World Championships silver in bag, Amit Panghal eyes Olympic glory

Amit Panghal, who became the first Indian male boxer to win a silver medal at the World Championships, has set his eyes on the 2020 Tokyo Olympic Games.

Amit Panghal is the first Indian male boxer to win a World Boxing Championships silver medal.   -  SPECIAL ARRANGEMENT

It was a historic Saturday for Indian boxing. Up until this week, no Indian boxer had bettered a bronze medal at the World Championships. The moment finally arrived when Amit Panghal scripted history by winning the silver medal at the Worlds. The journey hasn't been easy. From Rohtak to Russia, boxing against odds, the pint-sized pugilist has come a long way.

READ: Amit Panghal bags silver in boxing world championships

"It was a surreal moment when I entered the ring. I knew it was going to be tough but I gave it all I had.

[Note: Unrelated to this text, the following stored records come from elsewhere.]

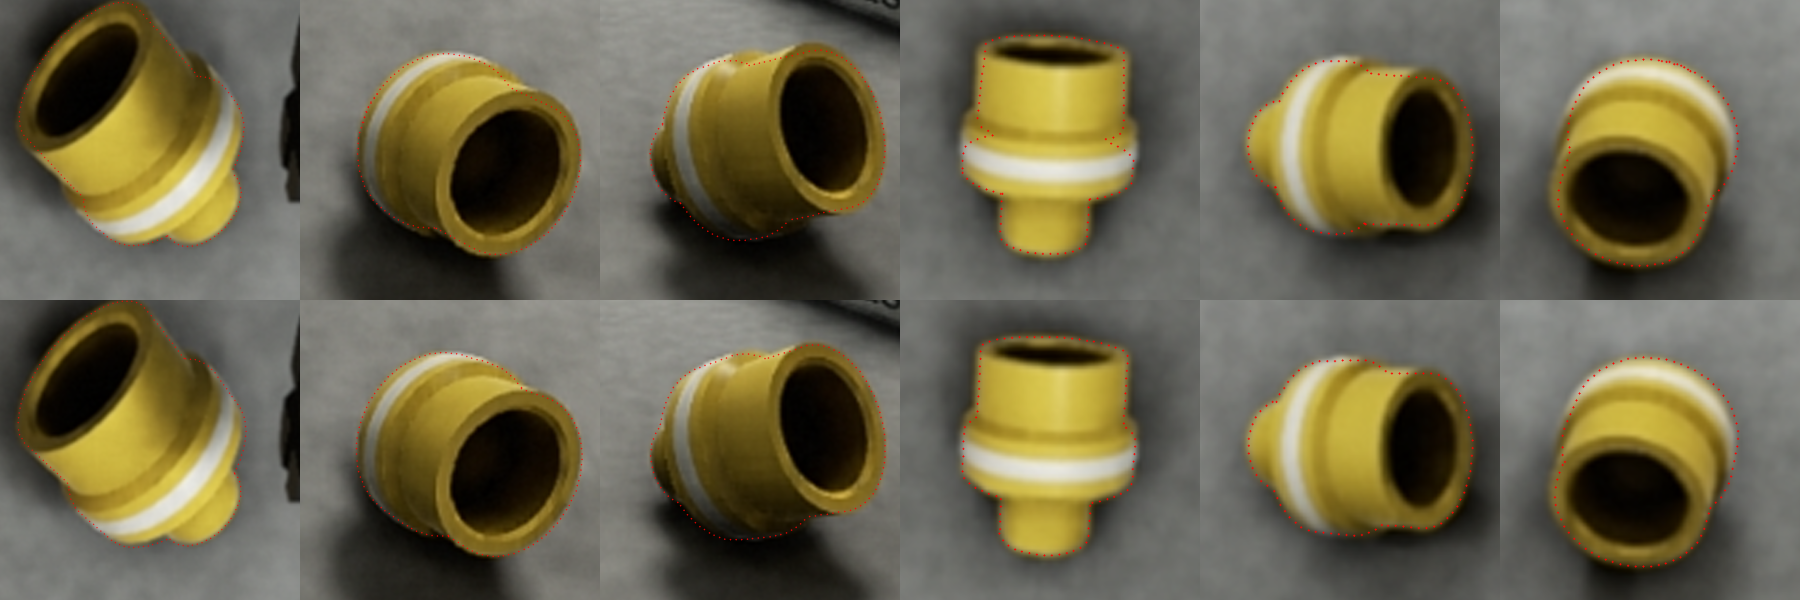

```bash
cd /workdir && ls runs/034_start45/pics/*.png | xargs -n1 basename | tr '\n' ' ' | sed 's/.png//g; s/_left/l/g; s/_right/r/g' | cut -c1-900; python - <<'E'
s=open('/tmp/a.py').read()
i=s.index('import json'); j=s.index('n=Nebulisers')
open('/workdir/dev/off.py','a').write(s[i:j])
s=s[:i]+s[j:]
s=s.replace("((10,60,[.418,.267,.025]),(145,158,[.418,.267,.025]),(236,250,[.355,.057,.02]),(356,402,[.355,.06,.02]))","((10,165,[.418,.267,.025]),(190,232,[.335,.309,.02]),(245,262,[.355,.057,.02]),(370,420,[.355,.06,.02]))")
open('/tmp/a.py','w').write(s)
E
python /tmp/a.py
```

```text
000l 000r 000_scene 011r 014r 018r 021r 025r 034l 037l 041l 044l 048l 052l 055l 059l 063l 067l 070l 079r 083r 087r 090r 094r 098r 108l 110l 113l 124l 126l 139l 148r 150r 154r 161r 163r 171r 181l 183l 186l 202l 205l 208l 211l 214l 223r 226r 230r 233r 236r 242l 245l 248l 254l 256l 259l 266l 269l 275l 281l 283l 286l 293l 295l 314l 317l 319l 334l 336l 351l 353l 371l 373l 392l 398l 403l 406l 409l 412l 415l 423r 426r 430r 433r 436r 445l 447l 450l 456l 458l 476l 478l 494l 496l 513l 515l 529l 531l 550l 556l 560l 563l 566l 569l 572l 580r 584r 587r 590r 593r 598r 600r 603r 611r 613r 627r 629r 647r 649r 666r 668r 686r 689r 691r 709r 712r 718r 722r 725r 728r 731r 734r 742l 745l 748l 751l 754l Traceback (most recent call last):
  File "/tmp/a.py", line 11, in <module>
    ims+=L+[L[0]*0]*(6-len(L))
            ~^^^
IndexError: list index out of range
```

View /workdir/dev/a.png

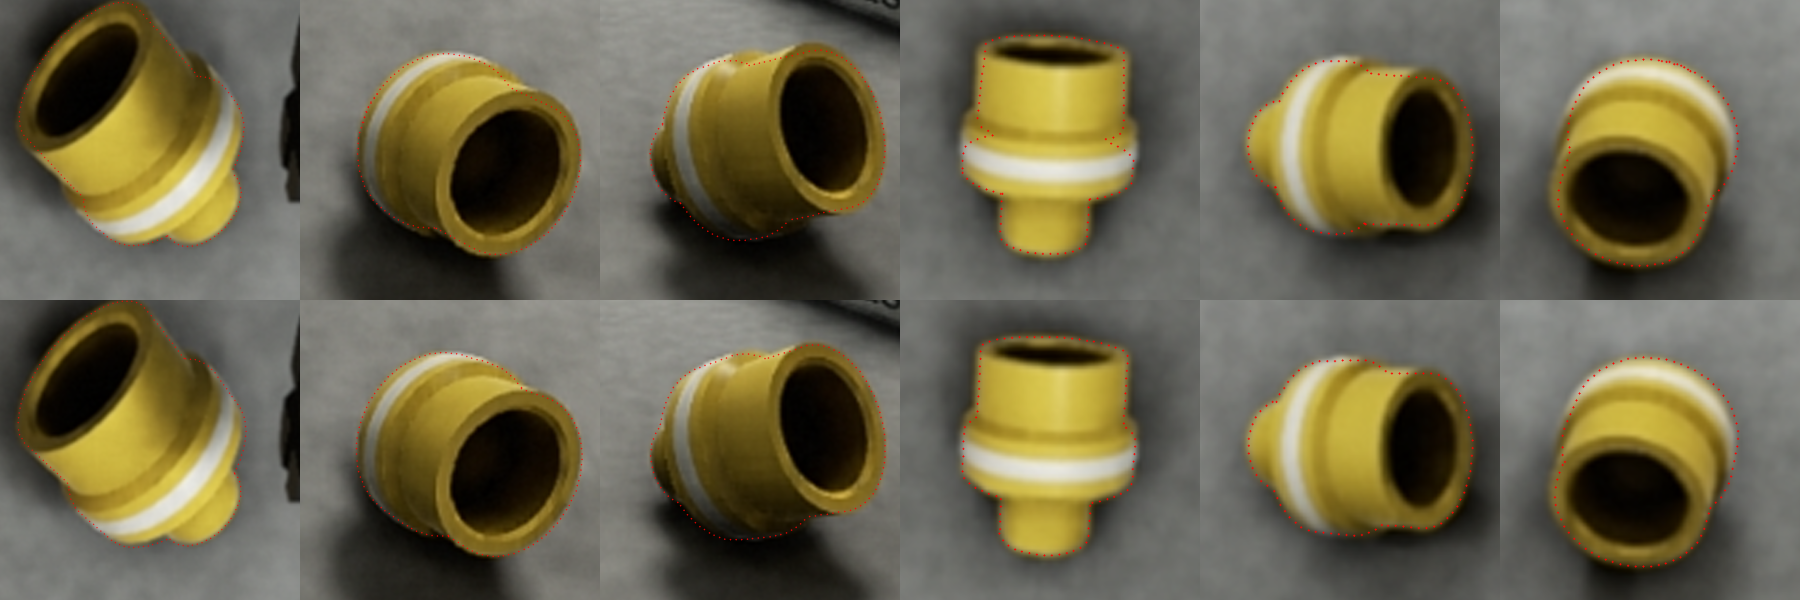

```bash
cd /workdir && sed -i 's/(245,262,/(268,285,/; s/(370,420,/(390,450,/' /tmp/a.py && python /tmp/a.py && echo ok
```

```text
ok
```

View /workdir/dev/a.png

Gold is what I dreamt of, but I am happy with the silver," Panghal told Sportstar from Russia.

His salute after winning a bout has now become a trend, but it's the Indian flag on his jersey that he lives for. "India, Bharat" he pauses, with a bundle of emotions choking him. "It's a dream to wear this (India) jersey. To represent my nation is an honour and I would like to thank my brother Ajay who encouraged me to take up the sport. I believe one day I can become the World Champion," he said.

Amit Panghal being congratulated for winning the silver medal after the final bout at the 20th AIBA World Boxing Championships.

Amit Panghal being congratulated for winning the silver medal after the final bout at the 20th AIBA World Boxing Championships.   -  Getty Images

Traditionally, taller boxers have an advantage as it gives them a greater reach. In the final, Panghal, 5'2", was up against a taller boxer yet again.

He went down to Olympic champion Shakhobidin Zoirov of Uzbekistan in an intense 52kg bout. Panghal failed to land his punches accurately and when counter-attacked, opened up his defence. The Indian had defeated Kazakhstan's Saken Bibossinov (5'6") in the semifinal.

"I can't help with my height, but I am trying to work on how to tackle taller boxers. It was not the first time that I was facing a taller guy. I discussed with my coaches and there was a plan B. But unfortunately, I couldn't pull it off today," he said.

Nimble footwork, speed, ducking, swaying and, most importantly, his sideways movement to nullify any reach advantage an opponent has makes Panghal successful. But, that's easier said than done.

"That's my game and I need to evolve. Inside the ring, I am myself and the trick is to maintain my composure when the opponent is attacking. I know I have a good defence and I understand what the opponent is thinking. I like to keep moving around the ring," he said.

ALSO READ: A silver worth its weight in gold for Amit Panghal

The reigning Asian Champion now has his eyes set on Tokyo Olympics. "Bagging a silver at the Worlds is an achievement. But to win an Olympic medal is a dream for every athlete. It's important to train in a specific manner and it involves a lot of dedication, determination and effort. Technique-wise nothing is going to change drastically, but I need to develop in certain areas and I will come out as a better boxer," he said.

The Indian boxing contingent along with the support staff after the medal ceremony in Russia.   -  Rajnarayan


Panghal acknowledged the feats of Indians who have won at the Worlds. Among men, Vijender Singh (2009), Vikas Krishan (2011), Shiva Thapa (2015) and Gaurav Bidhuri (2017) won the bronze in earlier editions.

"It's a proud feeling that we Indians are able to win medals at the Worlds. I am happy, rather blessed to win the silver and I thank all my fellow Indians for the support."

- Amit is going a long way, says High Performance Director -

Indian boxing's High Performance Director, Santiago Nieva, said he is thrilled with Amit's silver-medal show. "It's a terrific achievement and I am really happy for Amit. To come this far is big and Indian boxing is growing steadily."

Panghal's game plan was always simple. He would first study his opponent in the first round and then come up with a bag of tricks in the following rounds.

"The second and third rounds (in the final) were close," Santiago said. "That's how his approach is and we, as a coaching staff, wouldn't like to change (that). He is not tall but has a solid defence and knows how to break through the opponent's defence and land the punches. It's a work in progress and today's result gives us the confidence that we can do well in Tokyo."

ALSO READ: Panghal shows he belongs to highest level with World Championships silver

Facing Zoirov was no mean task. "He has been in tremendous form but became a little predictable in the final. There will be moments where we need to go back to the drawing board and analyse. But, for the moment, we will celebrate. Probably order his favourite meal and then fly back to India for a grand one. As a coach, this is one of the defining moments in my career," said Santiago. "I tell you, Amit is going a long way."